On Mon, Jun 30, 2014 at 08:54:52PM +0200, Markus Teich wrote:
> Heyho,
> 
> since I did not find any suckless project regarding this issue, I would like 
> to
> ask you guys for some feedback:
> 
> 
> unsigned char *msg;
> size_t msg_size;
> struct foo *msg_data;
> struct bar *msg_signature;
> 
> msg_size = sizeof(unsigned char)        // op
>       + sizeof(struct foo)    // data
>       + sizeof(struct bar)    // signature
> msg = malloc(msg_size);
> 
> *msg = MSG_OP_SIGNED_DATA;
> 
> msg_data = (struct foo *)(msg + 1);
> msg_data->field0 = bla;
> msg_data->field1 = blub;
> 
> msg_signature = (struct bar *)(msg_data + 1);
> create_signature(msg, msg_signature);
> 
> sendmsg(msg);
> 
> free(msg);
> 
> 
> I feel it is pretty good already compared to other message packing I've seen,
> but do you know a way to make it suck even less?
> 
> --Markus
> 

The alignment issue was already mentioned (there's nothing like your
program working at home and then suddenly dying of SIGBUS in the field
to hammer that point home), but unless all your data is single bytes,
you also have byte order problems. Solving these requires some suck.

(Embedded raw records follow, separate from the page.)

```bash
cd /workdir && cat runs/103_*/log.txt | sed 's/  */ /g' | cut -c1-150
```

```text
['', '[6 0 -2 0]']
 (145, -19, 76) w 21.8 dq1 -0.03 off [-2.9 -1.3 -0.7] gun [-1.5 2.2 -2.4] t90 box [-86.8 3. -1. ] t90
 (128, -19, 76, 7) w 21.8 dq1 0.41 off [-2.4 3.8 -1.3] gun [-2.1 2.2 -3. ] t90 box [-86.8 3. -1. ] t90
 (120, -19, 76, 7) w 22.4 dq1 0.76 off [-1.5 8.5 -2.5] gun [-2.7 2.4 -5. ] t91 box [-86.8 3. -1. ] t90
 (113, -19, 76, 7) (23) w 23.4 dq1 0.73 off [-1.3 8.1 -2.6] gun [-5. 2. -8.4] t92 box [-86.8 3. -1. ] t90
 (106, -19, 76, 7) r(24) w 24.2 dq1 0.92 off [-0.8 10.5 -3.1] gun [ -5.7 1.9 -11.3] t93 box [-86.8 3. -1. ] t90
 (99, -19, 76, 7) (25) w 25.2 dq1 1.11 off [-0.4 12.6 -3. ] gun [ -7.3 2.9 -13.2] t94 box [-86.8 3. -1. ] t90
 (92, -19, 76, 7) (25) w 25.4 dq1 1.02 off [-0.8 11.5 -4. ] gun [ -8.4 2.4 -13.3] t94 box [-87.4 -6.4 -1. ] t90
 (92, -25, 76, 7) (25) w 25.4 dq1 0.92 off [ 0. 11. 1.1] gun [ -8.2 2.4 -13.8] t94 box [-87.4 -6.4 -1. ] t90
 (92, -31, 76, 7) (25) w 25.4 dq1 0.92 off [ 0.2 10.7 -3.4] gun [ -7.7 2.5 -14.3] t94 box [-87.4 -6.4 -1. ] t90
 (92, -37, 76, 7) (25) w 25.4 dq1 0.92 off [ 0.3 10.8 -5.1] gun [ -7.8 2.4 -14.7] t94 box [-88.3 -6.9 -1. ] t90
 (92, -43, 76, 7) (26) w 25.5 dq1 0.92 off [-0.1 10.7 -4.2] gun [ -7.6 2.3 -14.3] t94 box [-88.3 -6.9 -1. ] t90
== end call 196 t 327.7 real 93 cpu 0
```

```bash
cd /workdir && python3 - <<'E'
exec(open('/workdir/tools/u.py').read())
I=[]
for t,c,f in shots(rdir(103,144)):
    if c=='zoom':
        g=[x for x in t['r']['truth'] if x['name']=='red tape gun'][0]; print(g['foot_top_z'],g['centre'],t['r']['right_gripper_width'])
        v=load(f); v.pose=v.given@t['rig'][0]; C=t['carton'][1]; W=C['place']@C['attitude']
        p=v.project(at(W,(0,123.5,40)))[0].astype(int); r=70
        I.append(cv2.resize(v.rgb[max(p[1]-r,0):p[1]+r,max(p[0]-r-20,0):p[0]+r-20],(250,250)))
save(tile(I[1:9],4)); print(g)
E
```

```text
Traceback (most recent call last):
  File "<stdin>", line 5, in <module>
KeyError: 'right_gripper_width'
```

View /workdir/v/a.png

There are basically only two ways to resolve these problems: Either copy
the data into the buffer and flip it later, or flip it on the way. I'd
personally go with flipping on the way:

unsigned char *p = msg;
*p++ = MSG_OP_SIGNED_DATA;
align32(&p, msg);
write_be32(&p, bla);
write_be16(&p, blub);
/* and so on */

Then implement them like:

void write_be32(unsigned char **p, uint32_t i)
{
    *(*p)++ = i >> 24;
    *(*p)++ = i >> 16;
    *(*p)++ = i >>  8;
    *(*p)++ = i;
}

Then you are even independent of the host processor's byte order.